1. Field of the Invention

This invention relates to a thermal printer using a thermal head of which a heating element is selectively driven.

2. Description of the Prior Art

Heretofore, thermal printers are constructed so that a thermal transfer recording may be performed on a material to be recorded by making use of a thermal head of which a heating element is selectively driven and by pressing the thermal head against an ink ribbon for thermal transfer use, or by pressing the thermal head directly against a sheet of thermal transfer recording paper.

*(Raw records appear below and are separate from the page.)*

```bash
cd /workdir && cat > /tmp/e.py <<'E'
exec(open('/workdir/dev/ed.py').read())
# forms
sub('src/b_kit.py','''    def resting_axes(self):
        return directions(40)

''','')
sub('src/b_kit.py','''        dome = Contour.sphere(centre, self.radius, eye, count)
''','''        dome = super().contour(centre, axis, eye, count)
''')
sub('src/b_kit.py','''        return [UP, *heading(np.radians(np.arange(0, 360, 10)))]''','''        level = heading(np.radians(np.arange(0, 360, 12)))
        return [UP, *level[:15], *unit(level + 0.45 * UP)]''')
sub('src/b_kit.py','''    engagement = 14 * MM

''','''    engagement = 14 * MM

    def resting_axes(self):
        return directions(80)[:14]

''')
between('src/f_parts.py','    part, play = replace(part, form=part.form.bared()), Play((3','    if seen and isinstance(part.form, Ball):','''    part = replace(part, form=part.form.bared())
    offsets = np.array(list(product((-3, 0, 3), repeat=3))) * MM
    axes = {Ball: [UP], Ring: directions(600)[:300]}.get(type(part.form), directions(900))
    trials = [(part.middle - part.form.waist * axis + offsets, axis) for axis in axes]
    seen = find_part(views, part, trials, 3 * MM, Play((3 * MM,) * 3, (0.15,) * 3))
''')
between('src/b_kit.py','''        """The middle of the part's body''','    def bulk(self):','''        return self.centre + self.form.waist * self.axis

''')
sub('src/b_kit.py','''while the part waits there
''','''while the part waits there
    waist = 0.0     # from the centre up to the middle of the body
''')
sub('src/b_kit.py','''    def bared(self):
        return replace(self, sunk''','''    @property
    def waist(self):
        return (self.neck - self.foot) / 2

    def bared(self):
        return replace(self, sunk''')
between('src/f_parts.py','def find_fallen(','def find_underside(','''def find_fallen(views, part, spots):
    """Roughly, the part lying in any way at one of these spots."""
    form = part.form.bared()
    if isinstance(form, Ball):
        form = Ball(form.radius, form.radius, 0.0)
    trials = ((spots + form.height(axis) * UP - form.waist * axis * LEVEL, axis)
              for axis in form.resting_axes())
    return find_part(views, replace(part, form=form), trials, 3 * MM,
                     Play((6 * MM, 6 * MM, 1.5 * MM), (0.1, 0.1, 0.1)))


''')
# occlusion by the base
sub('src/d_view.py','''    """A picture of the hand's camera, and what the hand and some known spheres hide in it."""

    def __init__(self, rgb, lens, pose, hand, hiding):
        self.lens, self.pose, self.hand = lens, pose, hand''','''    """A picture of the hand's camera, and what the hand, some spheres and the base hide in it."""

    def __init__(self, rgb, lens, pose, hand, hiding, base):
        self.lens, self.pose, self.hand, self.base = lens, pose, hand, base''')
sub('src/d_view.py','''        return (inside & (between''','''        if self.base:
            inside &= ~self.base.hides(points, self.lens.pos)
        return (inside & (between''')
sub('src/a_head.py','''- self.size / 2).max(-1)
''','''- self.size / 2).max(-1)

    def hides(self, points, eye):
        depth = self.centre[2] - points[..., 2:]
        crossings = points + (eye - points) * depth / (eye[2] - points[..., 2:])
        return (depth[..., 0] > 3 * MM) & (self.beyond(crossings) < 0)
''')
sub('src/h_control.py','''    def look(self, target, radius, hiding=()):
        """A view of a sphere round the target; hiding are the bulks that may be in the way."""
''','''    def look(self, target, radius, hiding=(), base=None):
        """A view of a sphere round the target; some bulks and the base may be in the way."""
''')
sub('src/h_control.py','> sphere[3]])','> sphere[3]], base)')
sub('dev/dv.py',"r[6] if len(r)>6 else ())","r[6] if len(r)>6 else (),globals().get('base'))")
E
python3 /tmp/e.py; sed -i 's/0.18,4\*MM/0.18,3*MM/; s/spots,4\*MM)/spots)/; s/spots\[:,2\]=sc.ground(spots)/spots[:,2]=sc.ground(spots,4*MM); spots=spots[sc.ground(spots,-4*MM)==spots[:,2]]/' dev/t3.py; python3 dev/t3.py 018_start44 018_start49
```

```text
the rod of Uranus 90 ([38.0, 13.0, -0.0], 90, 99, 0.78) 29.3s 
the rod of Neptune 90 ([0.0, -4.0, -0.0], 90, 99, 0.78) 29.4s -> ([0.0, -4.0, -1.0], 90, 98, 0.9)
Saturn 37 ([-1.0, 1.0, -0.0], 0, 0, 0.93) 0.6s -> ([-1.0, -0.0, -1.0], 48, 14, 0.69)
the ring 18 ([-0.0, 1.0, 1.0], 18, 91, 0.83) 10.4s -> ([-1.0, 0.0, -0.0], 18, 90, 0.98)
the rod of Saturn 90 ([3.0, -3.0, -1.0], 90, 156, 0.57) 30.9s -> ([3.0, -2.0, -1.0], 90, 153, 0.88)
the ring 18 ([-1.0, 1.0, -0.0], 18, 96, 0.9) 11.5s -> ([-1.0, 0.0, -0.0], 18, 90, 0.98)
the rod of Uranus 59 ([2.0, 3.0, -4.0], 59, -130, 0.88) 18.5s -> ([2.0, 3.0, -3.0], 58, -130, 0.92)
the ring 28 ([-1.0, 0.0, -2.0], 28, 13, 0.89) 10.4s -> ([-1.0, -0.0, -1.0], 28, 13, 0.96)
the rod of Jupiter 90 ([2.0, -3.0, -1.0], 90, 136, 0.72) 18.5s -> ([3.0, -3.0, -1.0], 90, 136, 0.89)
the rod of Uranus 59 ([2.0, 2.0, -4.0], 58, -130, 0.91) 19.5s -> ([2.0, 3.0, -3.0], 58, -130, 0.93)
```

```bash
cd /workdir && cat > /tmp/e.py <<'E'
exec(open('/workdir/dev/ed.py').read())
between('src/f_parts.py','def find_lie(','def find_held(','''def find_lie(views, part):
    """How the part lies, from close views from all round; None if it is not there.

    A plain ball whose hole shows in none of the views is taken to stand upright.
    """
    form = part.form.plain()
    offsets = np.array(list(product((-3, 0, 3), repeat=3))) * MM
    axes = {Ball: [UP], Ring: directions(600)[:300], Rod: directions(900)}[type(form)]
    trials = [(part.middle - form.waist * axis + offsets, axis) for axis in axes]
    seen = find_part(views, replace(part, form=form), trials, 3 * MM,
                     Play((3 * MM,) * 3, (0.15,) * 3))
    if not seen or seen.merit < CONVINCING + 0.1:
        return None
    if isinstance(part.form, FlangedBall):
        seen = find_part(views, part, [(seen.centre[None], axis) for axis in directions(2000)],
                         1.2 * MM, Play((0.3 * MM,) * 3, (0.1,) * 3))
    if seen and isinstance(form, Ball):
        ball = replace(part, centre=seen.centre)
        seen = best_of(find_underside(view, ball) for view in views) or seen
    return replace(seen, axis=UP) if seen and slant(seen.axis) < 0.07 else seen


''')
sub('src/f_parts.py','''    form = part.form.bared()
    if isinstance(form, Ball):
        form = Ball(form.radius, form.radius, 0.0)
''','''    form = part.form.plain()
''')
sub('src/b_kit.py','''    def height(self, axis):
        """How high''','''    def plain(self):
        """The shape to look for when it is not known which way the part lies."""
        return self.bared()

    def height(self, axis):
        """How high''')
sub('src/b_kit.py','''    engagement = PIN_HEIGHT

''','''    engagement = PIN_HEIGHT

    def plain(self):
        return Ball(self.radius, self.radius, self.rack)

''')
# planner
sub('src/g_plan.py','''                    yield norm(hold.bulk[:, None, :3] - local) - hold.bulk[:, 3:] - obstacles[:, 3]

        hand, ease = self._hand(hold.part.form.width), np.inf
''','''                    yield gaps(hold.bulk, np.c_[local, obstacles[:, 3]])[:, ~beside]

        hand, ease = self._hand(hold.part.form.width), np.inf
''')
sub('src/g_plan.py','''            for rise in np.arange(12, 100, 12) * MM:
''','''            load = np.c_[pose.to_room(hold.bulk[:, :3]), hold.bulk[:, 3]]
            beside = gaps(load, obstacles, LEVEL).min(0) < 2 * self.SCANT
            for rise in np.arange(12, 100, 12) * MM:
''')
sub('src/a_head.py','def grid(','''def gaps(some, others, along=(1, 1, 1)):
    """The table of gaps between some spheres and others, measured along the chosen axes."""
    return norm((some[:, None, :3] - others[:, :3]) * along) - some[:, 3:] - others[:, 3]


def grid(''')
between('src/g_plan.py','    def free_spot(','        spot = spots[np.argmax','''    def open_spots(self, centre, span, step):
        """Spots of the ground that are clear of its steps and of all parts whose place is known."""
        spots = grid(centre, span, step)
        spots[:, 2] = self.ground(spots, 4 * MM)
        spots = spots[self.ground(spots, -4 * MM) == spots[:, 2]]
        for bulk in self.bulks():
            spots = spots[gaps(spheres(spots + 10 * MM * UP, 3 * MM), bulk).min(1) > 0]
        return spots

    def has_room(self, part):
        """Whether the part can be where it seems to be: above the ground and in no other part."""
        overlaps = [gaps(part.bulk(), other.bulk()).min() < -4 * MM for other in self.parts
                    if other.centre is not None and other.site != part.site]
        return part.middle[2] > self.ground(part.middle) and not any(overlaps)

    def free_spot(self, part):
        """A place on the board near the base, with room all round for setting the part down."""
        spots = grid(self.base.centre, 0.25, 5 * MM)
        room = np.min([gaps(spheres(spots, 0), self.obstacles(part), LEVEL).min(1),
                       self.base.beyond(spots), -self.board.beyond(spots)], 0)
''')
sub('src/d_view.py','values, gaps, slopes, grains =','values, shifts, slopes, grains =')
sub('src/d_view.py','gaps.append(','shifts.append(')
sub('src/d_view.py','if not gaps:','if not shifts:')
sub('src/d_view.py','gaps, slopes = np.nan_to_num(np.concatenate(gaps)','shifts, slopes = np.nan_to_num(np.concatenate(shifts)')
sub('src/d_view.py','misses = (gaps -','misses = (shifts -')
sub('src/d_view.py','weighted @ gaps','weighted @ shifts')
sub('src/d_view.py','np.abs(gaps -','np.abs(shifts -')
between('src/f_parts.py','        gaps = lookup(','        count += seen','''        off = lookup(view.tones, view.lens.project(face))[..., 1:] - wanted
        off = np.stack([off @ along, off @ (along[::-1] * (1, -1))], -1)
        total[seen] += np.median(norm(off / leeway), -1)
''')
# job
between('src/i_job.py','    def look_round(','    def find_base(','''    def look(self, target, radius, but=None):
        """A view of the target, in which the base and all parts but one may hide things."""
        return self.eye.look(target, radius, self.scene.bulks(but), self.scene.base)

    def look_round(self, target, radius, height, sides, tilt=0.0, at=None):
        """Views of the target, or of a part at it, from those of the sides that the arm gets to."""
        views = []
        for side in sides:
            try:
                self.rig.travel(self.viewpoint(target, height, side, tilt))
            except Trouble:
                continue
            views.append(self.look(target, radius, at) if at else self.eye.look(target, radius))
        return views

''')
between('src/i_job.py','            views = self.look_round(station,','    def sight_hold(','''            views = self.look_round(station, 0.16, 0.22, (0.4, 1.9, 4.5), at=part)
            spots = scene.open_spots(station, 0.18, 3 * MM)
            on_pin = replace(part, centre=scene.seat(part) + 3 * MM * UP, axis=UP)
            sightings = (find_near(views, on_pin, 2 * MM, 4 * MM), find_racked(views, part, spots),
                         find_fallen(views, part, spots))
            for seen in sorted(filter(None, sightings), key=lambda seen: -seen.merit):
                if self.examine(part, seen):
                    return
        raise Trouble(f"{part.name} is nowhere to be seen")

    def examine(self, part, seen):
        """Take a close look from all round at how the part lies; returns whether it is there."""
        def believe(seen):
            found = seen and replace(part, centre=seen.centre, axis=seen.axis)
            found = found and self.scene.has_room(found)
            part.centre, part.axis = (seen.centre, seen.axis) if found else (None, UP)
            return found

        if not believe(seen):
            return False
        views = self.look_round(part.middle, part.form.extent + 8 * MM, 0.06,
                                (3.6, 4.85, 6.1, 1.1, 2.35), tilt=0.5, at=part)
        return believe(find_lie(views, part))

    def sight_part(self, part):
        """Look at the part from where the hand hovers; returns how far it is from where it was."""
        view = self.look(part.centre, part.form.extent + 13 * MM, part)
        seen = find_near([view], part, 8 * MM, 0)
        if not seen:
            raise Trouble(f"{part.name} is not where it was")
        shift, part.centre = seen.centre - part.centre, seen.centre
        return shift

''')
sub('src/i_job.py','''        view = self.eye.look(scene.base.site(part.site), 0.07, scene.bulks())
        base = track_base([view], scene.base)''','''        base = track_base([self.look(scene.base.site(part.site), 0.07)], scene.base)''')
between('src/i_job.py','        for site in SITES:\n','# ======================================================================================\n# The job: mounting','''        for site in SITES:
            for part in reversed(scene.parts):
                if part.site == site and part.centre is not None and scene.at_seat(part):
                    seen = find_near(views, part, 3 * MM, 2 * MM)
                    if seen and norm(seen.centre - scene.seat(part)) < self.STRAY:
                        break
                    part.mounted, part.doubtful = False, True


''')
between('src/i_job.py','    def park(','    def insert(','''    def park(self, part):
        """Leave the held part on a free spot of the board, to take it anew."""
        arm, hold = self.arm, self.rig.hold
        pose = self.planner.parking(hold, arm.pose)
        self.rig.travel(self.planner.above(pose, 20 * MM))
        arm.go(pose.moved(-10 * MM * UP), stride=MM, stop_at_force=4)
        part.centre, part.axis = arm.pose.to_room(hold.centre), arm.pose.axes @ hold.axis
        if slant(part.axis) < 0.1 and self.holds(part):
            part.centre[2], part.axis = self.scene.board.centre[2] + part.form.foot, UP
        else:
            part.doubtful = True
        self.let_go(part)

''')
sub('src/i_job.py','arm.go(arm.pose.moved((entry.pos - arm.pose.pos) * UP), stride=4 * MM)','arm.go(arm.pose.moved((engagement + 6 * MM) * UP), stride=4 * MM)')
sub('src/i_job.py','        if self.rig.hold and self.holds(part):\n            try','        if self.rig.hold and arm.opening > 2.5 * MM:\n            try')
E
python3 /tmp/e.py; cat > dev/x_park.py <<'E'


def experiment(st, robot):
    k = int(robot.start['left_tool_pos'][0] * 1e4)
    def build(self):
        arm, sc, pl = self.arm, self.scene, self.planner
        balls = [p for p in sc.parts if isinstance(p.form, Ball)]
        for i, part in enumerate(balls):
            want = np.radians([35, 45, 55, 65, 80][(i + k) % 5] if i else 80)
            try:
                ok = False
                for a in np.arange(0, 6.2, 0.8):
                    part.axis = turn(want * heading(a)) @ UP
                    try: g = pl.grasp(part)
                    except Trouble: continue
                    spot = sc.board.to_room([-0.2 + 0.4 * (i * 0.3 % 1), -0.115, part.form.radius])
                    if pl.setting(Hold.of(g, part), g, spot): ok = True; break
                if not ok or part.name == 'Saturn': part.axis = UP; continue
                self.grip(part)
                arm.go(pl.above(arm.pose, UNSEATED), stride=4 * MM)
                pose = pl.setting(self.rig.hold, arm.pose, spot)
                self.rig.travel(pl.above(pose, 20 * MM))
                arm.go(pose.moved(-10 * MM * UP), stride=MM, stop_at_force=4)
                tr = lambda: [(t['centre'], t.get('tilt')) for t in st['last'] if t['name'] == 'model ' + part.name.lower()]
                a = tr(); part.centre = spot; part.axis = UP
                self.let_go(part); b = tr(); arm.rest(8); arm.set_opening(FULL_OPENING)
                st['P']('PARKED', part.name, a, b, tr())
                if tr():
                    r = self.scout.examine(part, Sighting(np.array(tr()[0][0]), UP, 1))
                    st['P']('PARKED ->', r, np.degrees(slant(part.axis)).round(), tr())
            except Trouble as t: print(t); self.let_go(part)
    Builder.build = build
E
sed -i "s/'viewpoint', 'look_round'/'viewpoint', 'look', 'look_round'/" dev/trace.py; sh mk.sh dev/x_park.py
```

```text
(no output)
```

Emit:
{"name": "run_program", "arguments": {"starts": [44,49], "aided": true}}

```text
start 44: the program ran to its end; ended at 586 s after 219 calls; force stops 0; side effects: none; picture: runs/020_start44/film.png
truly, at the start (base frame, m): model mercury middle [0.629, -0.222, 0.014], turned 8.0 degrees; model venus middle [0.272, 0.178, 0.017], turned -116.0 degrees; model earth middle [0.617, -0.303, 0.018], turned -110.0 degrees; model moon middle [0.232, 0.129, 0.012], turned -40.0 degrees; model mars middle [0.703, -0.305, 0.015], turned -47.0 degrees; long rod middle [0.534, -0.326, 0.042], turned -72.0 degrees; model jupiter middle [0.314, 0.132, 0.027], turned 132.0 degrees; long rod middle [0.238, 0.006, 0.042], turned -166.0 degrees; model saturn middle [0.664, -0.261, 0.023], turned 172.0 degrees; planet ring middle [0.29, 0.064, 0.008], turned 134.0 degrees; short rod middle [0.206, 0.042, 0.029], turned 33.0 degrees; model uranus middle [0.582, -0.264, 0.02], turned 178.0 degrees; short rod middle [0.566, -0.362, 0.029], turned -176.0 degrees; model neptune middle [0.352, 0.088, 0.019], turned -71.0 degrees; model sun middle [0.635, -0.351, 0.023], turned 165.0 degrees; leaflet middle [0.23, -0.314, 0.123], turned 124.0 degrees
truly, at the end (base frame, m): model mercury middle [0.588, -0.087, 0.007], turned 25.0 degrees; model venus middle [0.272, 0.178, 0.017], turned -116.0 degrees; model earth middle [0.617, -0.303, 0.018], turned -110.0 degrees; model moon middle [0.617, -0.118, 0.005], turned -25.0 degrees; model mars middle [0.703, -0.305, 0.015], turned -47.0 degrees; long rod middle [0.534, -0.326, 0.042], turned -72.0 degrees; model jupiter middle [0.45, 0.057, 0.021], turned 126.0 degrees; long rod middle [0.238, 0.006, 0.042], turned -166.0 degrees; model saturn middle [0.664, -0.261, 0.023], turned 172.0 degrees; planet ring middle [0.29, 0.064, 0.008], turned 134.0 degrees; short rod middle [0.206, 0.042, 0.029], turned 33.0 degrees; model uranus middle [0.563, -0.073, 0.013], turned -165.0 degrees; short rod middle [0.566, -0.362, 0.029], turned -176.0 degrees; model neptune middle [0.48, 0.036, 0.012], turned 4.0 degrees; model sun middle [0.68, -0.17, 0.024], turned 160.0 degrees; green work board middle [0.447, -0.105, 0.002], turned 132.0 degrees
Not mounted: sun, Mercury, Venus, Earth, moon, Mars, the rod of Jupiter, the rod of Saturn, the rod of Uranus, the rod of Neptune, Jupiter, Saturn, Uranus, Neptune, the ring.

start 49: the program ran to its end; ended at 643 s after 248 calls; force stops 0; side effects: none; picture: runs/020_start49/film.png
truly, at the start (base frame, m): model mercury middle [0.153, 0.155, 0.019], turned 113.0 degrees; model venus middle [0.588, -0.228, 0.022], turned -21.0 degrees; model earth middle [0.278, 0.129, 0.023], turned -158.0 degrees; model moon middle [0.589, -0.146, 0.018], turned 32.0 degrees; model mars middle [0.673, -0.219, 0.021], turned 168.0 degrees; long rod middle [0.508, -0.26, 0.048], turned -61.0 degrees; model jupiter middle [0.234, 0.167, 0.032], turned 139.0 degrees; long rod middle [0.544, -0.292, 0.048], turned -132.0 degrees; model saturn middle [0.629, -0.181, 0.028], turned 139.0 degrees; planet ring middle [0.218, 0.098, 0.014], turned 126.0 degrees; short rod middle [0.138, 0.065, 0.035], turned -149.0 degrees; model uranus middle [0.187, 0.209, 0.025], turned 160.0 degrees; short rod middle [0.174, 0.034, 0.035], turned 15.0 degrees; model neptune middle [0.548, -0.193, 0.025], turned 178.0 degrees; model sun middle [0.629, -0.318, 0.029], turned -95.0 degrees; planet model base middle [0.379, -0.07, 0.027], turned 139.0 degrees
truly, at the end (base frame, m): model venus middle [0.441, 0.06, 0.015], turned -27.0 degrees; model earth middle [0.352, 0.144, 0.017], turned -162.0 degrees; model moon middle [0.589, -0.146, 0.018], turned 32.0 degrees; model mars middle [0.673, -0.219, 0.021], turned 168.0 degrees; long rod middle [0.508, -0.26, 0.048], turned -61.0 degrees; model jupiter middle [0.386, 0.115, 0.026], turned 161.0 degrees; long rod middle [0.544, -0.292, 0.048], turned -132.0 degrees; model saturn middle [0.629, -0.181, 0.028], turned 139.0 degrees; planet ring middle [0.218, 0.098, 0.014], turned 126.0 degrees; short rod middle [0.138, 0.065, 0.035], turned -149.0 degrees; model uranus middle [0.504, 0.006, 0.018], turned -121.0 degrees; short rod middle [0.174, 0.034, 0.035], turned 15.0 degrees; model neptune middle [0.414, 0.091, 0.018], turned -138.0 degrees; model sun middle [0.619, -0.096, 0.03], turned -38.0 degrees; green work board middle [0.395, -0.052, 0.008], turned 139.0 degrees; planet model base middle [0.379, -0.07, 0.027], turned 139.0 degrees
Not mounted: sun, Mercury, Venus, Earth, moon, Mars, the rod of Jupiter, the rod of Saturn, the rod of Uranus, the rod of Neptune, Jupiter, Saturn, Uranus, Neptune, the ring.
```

The schematic construction of such a thermal printer as mentioned above is variously illustrated in FIGS. 1 through 3, respectively. In these drawings, 1 is a plate against which a sheet of recording paper 3 is pressed by paper-weight rollers 2; 4 is a cassette containing a thermal transfer ink ribbon 5; rectangular notch 6 (FIG. 3) is provided at the center of one side of cassette 4; ink ribbon 5 is exposed to the outside of the printer at notch 6; one end of ink ribbon 5 is fixed to take-up roller 7 and another end to feed roller 8, respectively; take-up roller 7 is rotated manually with knob 19 if occasion demands and at the same time it is rotated by ink ribbon take-up shaft 9 when printing forward (i.e., when printing toward the right hand side in FIGS. 1 and 3); 10 is a cassette holder which is fixed to carriage 11; cassette 4 is put into cassette holder 11 with the help of positioning pin 12; carriage 11 is guided to travel in the transverse direction as shwon in FIGS. 1 and 3, along guide shaft 13; carriage 11 is driven to travel as timing belt 16 suspended between driving pulley 14 and driven pulley 15 and fastened to carriage 11 is moved by motor 17 through driving pulley 14; driving pulley 14 and driven pulley 15 are provided with cogs in a desired shape and timing belt 16 is also provided at the inner surface thereof with cogs capable of gearing smoothly into the cogs of the two pulleys 14, 15; 18 is a thermal head arranged in the space between notch 6 of cassette 4 and ink ribbon 5 and the lower part of the thermal head is so pivotally attached as to be tilt-free to carriage 11; thermal head 18 is constantly biased by a spring (not shown) so as to keep clear of ink ribbon 5 (i.e., it is so biased as to keep such a position as shown in FIG. 2), and when printing forward (i.e., when printing toward the right hand side in FIGS. 1 and 3), thermal head 18 is forcibly tilted to the side of ink ribbon 5 by utilizing a solenoid or the like so as to press the heating element against the back surface (i.e., the uninked surface) of ink ribbon 5 and to press a sheet of recording paper 3 against platen 1 and thereby to bring the front surface of ink ribbon 5 into contact with the recording paper 3; 20 is a felt rod and 21 is a felt sheet, and they are brought into contact with both sides of ink ribbon 5 by utilizing the elasticity of leaf spring 22, so that dust and the like adhered to ink ribbon 5 may be removed thereby.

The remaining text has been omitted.